Мокашев в бессилии, ярости и обиде, страшно ударил Спиридонова в челюсть. Спи-ридонов упал, а Мокашев убежал прочь.
Очухавшись, Спиридонов сел и помотал башкой, чтобы лучше соображать. Встал, сначала пошел, затем побежал. Он бежал и крнчал:
– Георгий! Где ты? Пропадешь! Утопнешь!
Он бежал по еле заметной тропке, изредка останавливался, прислушивался. И опять: – Георгий, где ты? Отзовись! Пропадешь здесь. Утопнешь!
Вдруг чавкнуло рядом. Осторожно, боясь провалиться, Спиридонов пошел на звук. Увидел – в трех шагах от него в болотной жиже молча пропадал Мокашев. Спиридонов протянул руку:
– Хватайся.
– Уйди от меня.
Он хотел пропасть. Но когда жижа подошла к подбородку, он в ужасе и отвращении судорожно вцепился в руку Спиридонова, который терпеливо и молча долго ждал этого. Захватив ногами молодую березку, Спиридонов двумя руками тянул и тянул Мокашева из болота. А вытянув на твердую землю, упал на траву обессиленный. Рядом прилег Мокашев, часто всхлипывавший от жалости к себе.
– Не жалей их, – с трудом проговорил, наконец, Спиридонов. – Они вонючие убийцы, мерзавцы. Им не нужно жить. И себя не жалей.
– Как мерзавца, – уточнил Мокашев.
– Какой ты мерзавец! Ты – цветок в проруби.
– Вежливо ты сказал.
– Сказал как думаю. Вещи вроде бы разные, но когда они в проруби – и цветок, и дерьмо – полезность от них одна. Никакой полезности.
Лежали, молчали, отдыхали. Мокашев улыбнулся вдруг.
– Что скалишься? – поинтересовался Спиридонов.
– Ты – победитель. Ты победишь…
– Мы победим, – перебил его Спиридонов.
– Ладно. Вы победите, – продолжал Мокашев. – И ты, ты победишь! Начнешь строить светлое будущее, командовать станешь, детей наделаешь. А лет через тридцать явится перед тобой твой взрослый сын, и увидишь ты, что он дальтоник жизни, цветок без всякой полезности – такой, как я. Потому что с четырех лет начнет книжки читать, в четырнадцать – чужим мыслям удивляться, в шестнадцать – своими себе душу бередить.
– Хочешь сказать, что я зря стараюсь? Знаешь что?
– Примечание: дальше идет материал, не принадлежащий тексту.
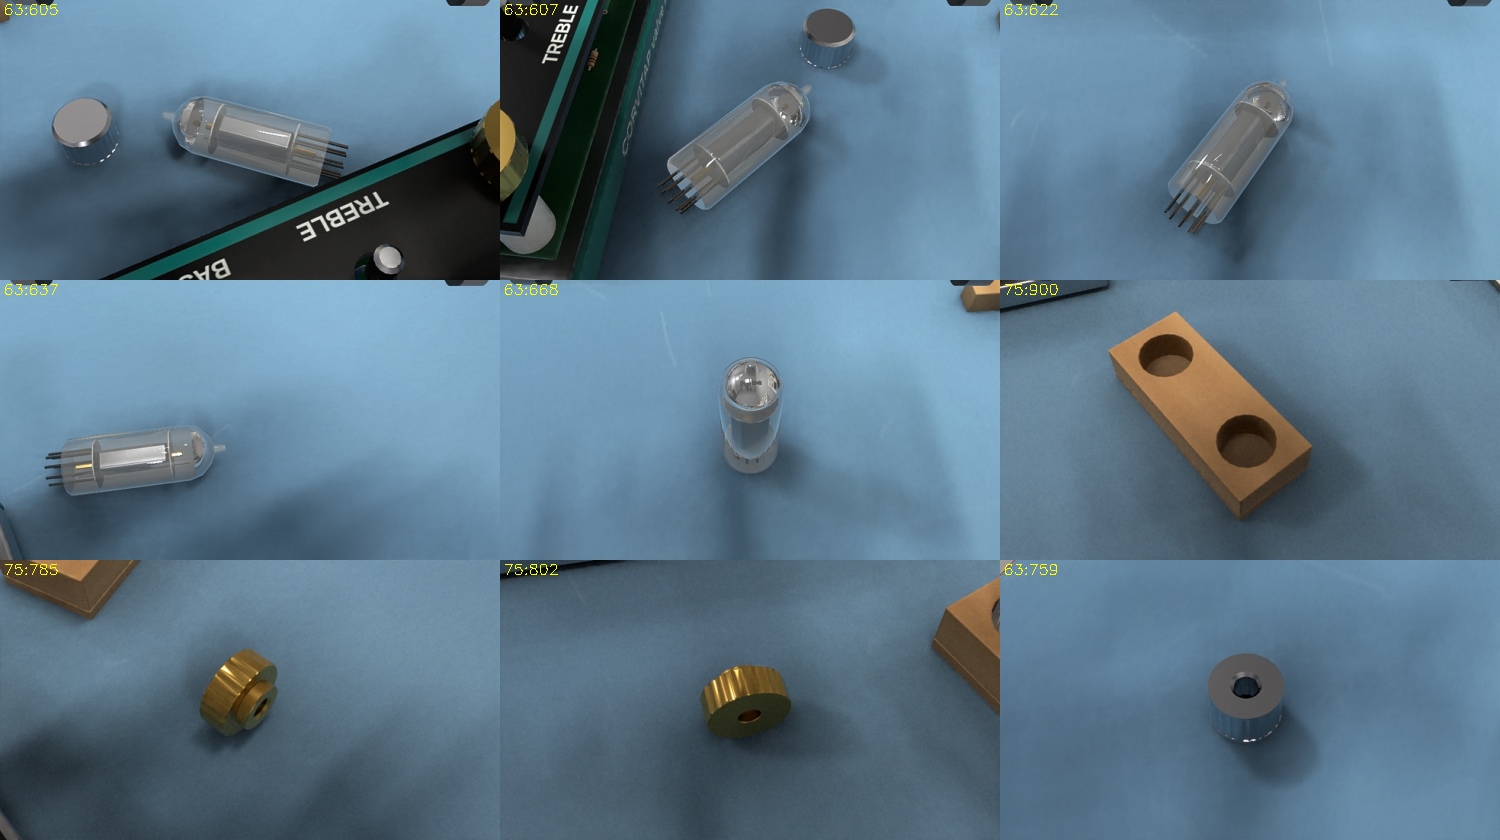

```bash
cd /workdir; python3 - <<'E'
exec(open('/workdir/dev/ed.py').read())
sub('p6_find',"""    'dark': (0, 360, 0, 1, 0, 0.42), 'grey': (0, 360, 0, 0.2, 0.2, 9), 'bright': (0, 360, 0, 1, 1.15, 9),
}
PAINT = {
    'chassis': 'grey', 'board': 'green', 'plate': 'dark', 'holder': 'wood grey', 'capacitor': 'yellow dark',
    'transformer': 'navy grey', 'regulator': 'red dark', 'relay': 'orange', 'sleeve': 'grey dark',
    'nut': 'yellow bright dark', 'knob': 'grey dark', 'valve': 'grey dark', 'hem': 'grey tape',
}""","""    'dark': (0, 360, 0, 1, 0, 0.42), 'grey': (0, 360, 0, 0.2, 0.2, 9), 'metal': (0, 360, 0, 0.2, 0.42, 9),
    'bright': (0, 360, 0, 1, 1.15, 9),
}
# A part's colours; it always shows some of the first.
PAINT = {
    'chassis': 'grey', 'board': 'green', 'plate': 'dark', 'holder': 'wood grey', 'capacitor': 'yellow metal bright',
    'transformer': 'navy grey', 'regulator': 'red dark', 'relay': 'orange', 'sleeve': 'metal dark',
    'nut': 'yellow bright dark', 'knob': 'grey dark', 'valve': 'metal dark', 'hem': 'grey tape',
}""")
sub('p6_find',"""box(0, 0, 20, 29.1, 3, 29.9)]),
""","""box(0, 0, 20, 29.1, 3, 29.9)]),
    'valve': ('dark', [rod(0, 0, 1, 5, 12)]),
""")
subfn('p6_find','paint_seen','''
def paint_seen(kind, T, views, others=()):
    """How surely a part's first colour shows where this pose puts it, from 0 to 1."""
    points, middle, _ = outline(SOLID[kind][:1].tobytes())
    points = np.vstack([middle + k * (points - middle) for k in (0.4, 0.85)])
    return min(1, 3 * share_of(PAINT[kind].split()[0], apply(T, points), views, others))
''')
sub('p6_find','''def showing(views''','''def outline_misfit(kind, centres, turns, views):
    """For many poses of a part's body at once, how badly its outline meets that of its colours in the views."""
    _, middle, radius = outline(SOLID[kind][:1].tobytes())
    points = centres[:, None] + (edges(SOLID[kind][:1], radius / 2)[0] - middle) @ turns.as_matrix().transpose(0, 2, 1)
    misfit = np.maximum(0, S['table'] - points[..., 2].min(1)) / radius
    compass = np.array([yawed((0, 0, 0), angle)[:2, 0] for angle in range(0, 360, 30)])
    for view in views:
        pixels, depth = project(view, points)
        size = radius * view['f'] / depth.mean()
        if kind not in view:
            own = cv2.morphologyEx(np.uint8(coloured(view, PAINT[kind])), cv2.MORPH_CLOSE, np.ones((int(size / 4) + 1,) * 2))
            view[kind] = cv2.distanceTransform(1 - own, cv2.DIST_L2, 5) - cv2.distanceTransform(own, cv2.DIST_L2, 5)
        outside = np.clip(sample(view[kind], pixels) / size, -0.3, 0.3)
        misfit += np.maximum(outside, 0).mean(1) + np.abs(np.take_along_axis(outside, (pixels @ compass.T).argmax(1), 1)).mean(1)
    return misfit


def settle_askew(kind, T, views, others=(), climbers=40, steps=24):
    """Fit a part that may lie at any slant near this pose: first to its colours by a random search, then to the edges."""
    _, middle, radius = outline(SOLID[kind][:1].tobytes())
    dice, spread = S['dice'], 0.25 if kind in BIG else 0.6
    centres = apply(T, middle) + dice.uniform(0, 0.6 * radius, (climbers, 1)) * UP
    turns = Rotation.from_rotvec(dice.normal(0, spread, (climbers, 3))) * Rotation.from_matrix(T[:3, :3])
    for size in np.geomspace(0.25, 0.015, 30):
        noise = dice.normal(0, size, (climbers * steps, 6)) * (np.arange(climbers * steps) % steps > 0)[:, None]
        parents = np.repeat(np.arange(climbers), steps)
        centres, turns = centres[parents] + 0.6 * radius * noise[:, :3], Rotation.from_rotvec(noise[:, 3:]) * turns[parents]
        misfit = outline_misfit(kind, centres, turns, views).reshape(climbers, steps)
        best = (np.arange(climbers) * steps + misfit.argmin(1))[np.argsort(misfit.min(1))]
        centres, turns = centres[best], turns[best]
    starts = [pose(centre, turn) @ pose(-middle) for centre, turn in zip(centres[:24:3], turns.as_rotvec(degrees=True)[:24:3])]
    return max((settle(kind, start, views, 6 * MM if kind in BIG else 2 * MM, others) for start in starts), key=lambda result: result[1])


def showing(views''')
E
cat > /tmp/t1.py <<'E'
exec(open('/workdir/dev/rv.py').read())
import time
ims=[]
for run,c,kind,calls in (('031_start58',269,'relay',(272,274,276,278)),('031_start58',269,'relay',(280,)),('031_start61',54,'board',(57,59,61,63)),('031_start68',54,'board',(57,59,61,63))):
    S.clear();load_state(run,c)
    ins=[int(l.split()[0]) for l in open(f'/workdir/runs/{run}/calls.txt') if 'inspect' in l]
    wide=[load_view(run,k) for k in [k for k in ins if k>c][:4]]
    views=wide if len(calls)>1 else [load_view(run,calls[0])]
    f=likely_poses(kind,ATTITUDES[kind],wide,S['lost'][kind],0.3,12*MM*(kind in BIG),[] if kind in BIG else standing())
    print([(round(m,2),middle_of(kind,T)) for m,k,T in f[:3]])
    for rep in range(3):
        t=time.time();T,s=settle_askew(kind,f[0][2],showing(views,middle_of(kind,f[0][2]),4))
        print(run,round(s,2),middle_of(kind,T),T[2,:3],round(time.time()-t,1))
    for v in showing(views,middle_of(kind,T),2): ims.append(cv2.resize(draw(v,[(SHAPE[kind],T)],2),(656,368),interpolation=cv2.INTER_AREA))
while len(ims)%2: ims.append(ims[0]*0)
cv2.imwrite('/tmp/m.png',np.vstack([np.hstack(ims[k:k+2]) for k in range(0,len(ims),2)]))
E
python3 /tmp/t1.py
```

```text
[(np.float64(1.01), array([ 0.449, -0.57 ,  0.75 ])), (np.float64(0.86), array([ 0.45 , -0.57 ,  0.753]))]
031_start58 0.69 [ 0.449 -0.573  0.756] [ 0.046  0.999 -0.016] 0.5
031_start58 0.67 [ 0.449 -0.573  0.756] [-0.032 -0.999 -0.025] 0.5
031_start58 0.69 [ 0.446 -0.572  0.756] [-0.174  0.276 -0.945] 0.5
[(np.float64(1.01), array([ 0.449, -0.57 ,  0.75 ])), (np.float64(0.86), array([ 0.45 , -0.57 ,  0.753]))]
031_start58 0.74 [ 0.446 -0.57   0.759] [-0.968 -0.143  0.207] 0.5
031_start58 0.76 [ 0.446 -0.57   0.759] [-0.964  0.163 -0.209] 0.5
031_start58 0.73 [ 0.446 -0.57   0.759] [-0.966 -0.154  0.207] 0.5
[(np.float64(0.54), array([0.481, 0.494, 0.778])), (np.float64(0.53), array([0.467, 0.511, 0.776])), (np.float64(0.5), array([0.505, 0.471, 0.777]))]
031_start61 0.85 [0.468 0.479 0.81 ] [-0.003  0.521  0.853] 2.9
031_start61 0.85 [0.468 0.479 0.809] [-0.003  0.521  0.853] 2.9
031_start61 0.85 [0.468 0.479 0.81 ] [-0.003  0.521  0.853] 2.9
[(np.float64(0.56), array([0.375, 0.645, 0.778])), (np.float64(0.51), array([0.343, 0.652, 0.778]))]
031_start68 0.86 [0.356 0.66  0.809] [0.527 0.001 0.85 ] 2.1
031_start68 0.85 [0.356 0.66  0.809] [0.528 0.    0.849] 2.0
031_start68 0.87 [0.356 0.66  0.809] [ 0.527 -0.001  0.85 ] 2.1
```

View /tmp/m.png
Иди-ка ты подальше! Некогда мне с тобой спорить! Дел у меня много. Выходи по тропинке аккуратно, смотри зарубки. На, держи!
Яков вынул из кармана мокашевский пистолет, бросил его на траву и повернулся, чтобы уйти… но Мокашев остановил его:
– А Анной рисковал зря, – сказал он. – Говорил любишь ее… Нет, Яков, настоящую любовь берегут, а ты ею с Кареевым в подкидного дурака играл.
– Много ты понимаешь, – обиженно ответил Спиридонов. – Пока Ганин своим человеком у меня в отряде был, Кареев не то, что тронуть Анну, подойти к ее дому страшился.
– Ганин мертвый, Яша, сказал Мокашев. А в контрразведке про Анну не один Кареев знал.
Спиридонов стал очень серьезен.
– Твоя правда, Георгий. Спасибо тебе за это. И он быстро зашагал прочь.
Но только успел свернуть за поворот, как услышал за спиной пистолетный выстрел. Он обернулся, болезненно сморщился. И крикнул неуверенно:
– Георгий, застрелился, что ль?
– Нет, – донеслось издалека.
– Стрелял-то зачем? – обрадованно спросил Спиридонов.
– Голос твой хотел услышать! Прощай, Яков!
– И ты – прощай, – сказал Спиридонов, повернулся и пошел по тропинке к своим.